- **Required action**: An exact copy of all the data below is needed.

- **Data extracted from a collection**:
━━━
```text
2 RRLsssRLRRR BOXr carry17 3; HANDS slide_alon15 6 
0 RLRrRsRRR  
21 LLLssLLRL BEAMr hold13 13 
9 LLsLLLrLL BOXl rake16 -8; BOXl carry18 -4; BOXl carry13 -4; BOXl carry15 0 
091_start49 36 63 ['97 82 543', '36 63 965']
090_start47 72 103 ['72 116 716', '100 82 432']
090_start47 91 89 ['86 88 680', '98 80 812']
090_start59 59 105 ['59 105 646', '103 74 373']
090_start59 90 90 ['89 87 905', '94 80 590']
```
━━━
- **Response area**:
```text
2 RRLsssRLRRR BOXr carry17 3; HANDS slide_alon15 6 
0 RLRrRsRRR  
21 LLLssLLRL BEAMr hold13 13 
9 LLsLLLrLL BOXl rake16 -8; BOXl carry18 -4; BOXl carry13 -4; BOXl carry15 0 
091_start49 36 63 ['97 82 543', '36 63 965']
090_start47 72 103 ['72 116 716', '100 82 432']
090_start47 91 89 ['86 88 680', '98 80 812']
090_start59 59 105 ['59 105 646', '103 74 373']
090_start59 90 90 ['89 87 905', '94 80 590']
```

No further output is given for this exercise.